Le président de la CVR a souligné par ailleurs que le travail de la commission est de rechercher la vérité en vue d’une réconciliation effective entre les burundais. Pierre Claver Ndayicariye s’inscrit en faut contre la victimisation et la criminalisation globales. Pour lui, en droit pénal, chacun est responsable de ses actes. Il invite les quelques auteurs de ces tueries qui seraient encore en vie de prendre le chemin de la repentance, reconnaître les faits et accepter de demander pardon. Ce serait pour eux aussi une façon de se libérer.

Dans son message, le Vice-président de la République Prosper Bazombanza, a félicité et encouragé la CVR pour son travail louable de recherche de la vérité sur ces événements malheureux de 1972. Prosper Bazombanza a également remercié tous les citoyens qui ont volontairement accepté de donner leurs témoignages sur ce qu’ils ont vu et vécu. « Ils ont énormément contribué à la connaissance de la vérité », a précisé Prosper Bazombanza.

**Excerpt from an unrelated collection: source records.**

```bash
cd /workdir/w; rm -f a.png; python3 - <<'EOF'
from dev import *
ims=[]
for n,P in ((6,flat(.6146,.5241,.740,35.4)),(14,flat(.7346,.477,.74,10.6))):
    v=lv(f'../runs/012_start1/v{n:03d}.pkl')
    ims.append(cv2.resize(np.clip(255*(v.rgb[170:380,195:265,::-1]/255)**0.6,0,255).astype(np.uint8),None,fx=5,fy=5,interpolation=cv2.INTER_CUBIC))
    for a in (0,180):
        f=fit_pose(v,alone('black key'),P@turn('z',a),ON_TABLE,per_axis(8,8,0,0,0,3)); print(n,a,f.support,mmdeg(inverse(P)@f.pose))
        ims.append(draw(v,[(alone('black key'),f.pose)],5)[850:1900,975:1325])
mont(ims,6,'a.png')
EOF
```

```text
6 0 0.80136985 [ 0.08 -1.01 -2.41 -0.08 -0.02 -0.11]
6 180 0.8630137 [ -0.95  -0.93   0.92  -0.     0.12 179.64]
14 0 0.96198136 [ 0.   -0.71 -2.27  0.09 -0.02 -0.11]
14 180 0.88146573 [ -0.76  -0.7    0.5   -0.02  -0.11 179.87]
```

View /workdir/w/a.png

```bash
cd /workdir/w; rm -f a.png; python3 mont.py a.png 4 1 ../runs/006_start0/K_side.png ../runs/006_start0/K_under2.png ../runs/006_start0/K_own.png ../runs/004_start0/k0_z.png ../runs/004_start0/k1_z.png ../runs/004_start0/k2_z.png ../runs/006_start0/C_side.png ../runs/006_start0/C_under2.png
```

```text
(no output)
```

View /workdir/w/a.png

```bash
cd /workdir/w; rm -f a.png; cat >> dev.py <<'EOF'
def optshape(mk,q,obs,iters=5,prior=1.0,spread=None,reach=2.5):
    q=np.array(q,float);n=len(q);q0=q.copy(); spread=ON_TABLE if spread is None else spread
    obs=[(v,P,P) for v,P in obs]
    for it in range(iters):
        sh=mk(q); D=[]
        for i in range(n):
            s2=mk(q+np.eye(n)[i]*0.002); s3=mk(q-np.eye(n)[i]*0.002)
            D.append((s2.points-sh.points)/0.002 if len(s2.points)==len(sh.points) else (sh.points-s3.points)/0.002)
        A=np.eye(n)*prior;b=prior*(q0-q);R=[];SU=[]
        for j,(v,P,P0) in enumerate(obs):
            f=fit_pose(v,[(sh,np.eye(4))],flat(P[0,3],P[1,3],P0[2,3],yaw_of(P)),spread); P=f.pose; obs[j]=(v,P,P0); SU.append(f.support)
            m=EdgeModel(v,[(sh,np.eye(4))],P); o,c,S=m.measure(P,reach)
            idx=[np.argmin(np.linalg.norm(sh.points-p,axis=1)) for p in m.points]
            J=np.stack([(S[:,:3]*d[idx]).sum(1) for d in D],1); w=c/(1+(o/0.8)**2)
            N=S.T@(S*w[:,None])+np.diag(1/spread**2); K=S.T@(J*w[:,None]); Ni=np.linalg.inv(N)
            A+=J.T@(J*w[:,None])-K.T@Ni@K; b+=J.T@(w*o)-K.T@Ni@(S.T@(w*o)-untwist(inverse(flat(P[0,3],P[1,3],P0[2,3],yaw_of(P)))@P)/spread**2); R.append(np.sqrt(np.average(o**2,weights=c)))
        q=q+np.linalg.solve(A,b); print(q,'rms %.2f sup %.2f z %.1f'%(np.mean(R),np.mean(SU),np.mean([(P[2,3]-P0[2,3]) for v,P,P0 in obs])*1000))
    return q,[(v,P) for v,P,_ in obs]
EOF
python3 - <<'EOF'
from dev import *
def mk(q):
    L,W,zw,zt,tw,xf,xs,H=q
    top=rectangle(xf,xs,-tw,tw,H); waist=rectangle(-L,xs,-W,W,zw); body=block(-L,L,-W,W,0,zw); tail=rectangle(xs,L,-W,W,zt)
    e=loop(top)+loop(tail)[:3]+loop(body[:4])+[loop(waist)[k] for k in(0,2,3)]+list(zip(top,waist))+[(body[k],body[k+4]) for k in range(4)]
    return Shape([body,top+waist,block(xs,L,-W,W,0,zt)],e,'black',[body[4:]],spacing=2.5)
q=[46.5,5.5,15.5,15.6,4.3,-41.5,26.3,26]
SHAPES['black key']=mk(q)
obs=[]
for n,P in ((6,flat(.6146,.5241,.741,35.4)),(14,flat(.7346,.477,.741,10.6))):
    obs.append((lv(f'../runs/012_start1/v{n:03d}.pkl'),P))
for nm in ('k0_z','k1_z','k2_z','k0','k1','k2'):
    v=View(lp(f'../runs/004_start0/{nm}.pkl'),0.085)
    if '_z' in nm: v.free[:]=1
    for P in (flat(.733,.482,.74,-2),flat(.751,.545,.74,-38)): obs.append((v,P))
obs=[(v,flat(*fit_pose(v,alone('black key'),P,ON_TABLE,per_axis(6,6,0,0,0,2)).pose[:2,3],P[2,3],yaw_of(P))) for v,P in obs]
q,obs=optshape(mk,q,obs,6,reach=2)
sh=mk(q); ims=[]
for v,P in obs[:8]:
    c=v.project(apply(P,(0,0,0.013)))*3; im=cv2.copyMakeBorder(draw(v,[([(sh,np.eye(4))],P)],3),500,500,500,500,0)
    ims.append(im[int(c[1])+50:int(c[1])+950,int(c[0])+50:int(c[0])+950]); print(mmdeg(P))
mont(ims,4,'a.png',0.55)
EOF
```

Le Vice-président de la République Prosper Bazombanza a insisté sur le fait que ces tueries ne doivent pas être imputées à une ethnie. Ces actes barbares ne sont imputables qu’à leurs auteurs. Il n’y a pas une ethnie qui se soit levée un jour pour aller exterminer une autre. « Ce n’est pas une ethnie qui tue, c’est plutôt une mauvaise gouvernance qui tue, a dit le Vice-président de la République. « Personne ne doit donc se sentir coupable ou être traité ainsi pour des actes commis par ses parents, les grands parents ou les gens de son ethnie », a martelé le Vice Président de la République Prosper Bazombanza.

A cette occasion, le Vice-président de la République a demandé à la CVR de travailler sur les autres événements qui ont endeuillé le pays, pour que la vérité éclate au grand jour, notamment sur ce qui s’est passé en 1988 et en 1993.

Pour le Vice-président de la République, après avoir travaillé sur tous les événements jusqu’en 1993, une cérémonie de levée de deuil définitive de toutes ces victimes pourrait être organisée au niveau national. Cela permettrait aux burundais de tourner cette page sombre de leur histoire pour entrer dans une ère nouvelle, celle d’un Burundi paisible et prospère.